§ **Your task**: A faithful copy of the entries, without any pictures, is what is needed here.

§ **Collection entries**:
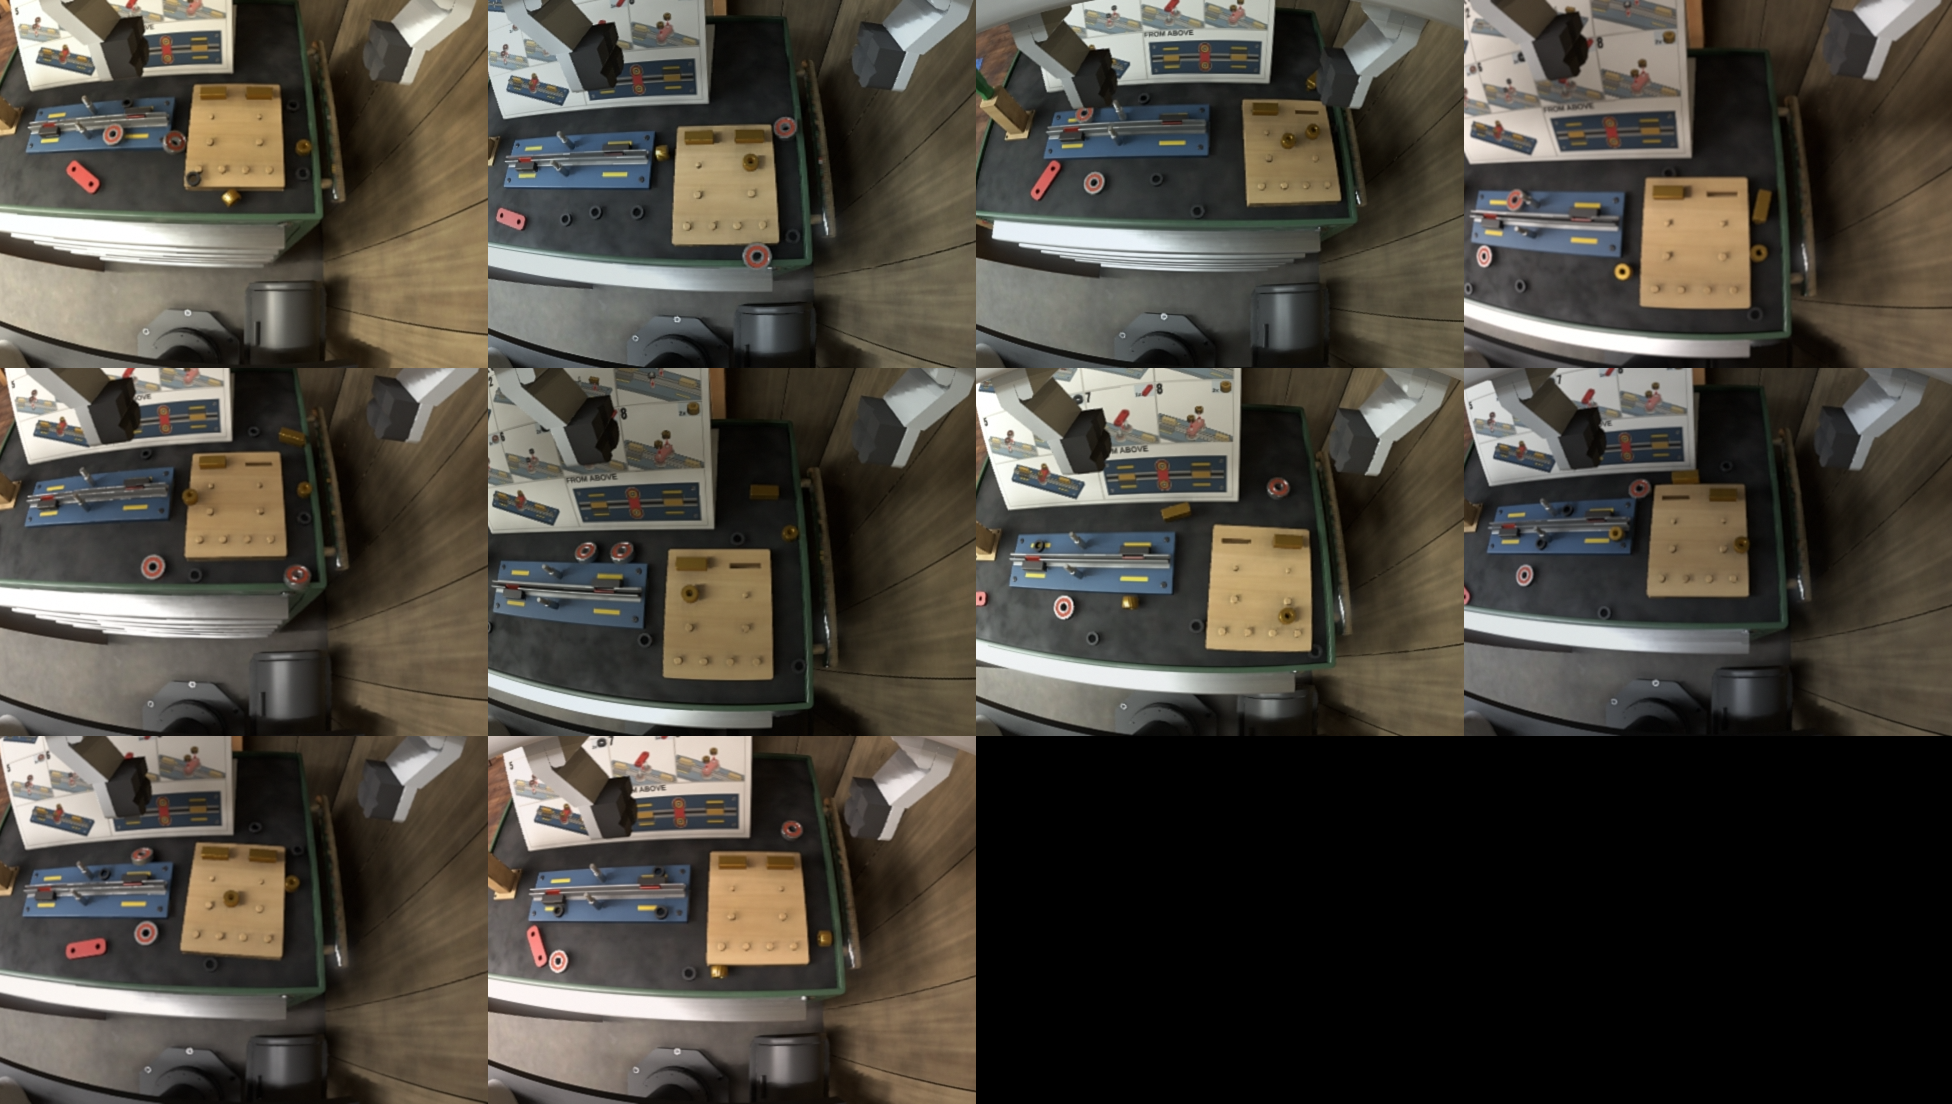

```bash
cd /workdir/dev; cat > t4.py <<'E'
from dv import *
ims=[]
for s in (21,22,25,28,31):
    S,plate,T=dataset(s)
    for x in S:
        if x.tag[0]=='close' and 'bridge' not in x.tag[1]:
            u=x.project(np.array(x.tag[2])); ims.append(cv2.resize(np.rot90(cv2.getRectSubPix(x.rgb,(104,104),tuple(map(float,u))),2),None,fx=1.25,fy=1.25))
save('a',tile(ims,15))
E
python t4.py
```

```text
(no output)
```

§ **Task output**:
```bash
cd /workdir/dev; cat > t4.py <<'E'
from dv import *
ims=[]
for s in (21,22,25,28,31):
    S,plate,T=dataset(s)
    for x in S:
        if x.tag[0]=='close' and 'bridge' not in x.tag[1]:
            u=x.project(np.array(x.tag[2])); ims.append(cv2.resize(np.rot90(cv2.getRectSubPix(x.rgb,(104,104),tuple(map(float,u))),2),None,fx=1.25,fy=1.25))
save('a',tile(ims,15))
E
python t4.py
```

```text
(no output)
```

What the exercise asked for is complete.